No FIDE norms were available at this tournament due to its seven-round length.

===1977===
The 1977 tournament had a number of firsts. For the first time, there was no clear winner. Also for the first time, a woman shared the top of the score card. The increase in the number of entrants in 1976 required that the qualification standards be increased in 1977, so the requirements were returned to those of 1975. The field of 48 had an average rating of 2410. Nona Gaprindashvili (USSR) tied for first with Yuri Balashov (USSR), Oscar Panno (Argentina), and Dragutin Sahović (Yugoslavia), with the score 6½–2½. Nona's performance at Lone Pine made her the first woman ever to earn a norm for the title of Grandmaster.
This was the first elite tournament victory by a woman. Fifth and sixth place at 6–3 was shared by William Lombardy and Larry Christiansen (both USA).

===1978===
The 1978 tournament retained the same entrance requirements and tournament format as 1977. The field of 68 was a record, with a greater number of international participants and an average rating of 2431. GM Bent Larsen (Denmark) won with 7½–1½, the best score ever in a 9-round Lone Pine tournament. The larger number of international participants made norm opportunities more plentiful than before, and the eleven norms achieved set a record for an individually paired Swiss or round-robin tournament. (The Olympiads are paired by team rather than individual.) GM norms were earned by Jack Peters, Vitaly Zaltsman, Ken Rogoff (all USA), and Peter Biyiasas (Canada).
IM norms were earned by Yasser Seirawan and Tim Taylor (both USA), Jaime Sunye Neto (Brazil), Jon Speelman (England), Haukur Angantýsson, Margeir Pétursson and Helgi Ólafsson (all Iceland).

===1979===
Requirements were tightened in 1979, with an IM or GM title, USCF senior master (rating 2400+), or junior rated over 2300 required for entrance.
The field grew to a new record of 73 including players from 18 countries, and 27 GMs and 22 IMs.
The average rating was 2444.
Again there was no clear winner, with four players tying for the top score.
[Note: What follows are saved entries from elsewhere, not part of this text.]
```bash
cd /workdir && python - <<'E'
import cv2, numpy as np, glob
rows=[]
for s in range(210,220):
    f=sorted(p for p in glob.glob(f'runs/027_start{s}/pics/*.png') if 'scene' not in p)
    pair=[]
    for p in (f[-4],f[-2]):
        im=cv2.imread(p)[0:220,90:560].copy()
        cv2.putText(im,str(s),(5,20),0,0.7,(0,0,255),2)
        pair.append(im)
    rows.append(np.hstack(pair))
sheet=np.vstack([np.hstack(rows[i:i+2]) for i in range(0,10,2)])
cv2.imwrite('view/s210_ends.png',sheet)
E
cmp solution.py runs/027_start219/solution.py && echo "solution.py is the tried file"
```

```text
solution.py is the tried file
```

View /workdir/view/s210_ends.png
Svetozar Gligorić and Vladimir Liberzon became the first repeat winners, joined by Vlastimil Hort (Czechoslovakia) and Florin Gheorghiu (Romania) with the score 6½–2½.
The newly created FIDE Master (FM) title was available for the first time.
Yasser Seirawan (USA) earned a GM norm; Walter Morris (USA), Jack Peters (USA), Joe Bradford (USA), Nick de Firmian (USA) and Paul van der Sterren (the Netherlands), earned IM norms; and Doug Root (USA) and David Strauss (USA) earned FM norms.

===1980===
In 1980, an International Master title was no longer sufficient for entry.
Eligibility requirements were increased to Grandmaster, adults rated over 2450, and juniors rated over 2350.
The average rating of the field of 43 jumped to 2487.
Roman Dzindzichashvili (Israel) won with the score 7–2.
Dzindzichashvili had emigrated from Israel to the U.S. the year before and would subsequently become a U.S. citizen.
Michael Wilder, Jay Whitehead, Doug Root, and Ron Henley (all USA) earned IM norms; Joel Benjamin (USA) earned an FM norm.

===1981===
The final Lone Pine tournament was held in 1981.
GM Viktor Korchnoi topped a field of 61 with the score 7–2 to win the $15,000 first prize.
Three grandmasters tied for second with 6½–2½: Yasser Seirawan (USA), Gennadi Sosonko (Netherlands), and Svetozar Gligorić (Yugoslavia).
The tournament included two Soviet grandmasters, Artur Yusupov and Oleg Romanishin, making it the first tournament aside from the Olympiads since Korchnoi's 1976 defection from the Soviet Union in which a Soviet player competed with him.
No U.S. players earned title norms at this tournament.

The 1982 Canadian documentary The Great Chess Movie included footage from the 1981 tournament throughout the movie.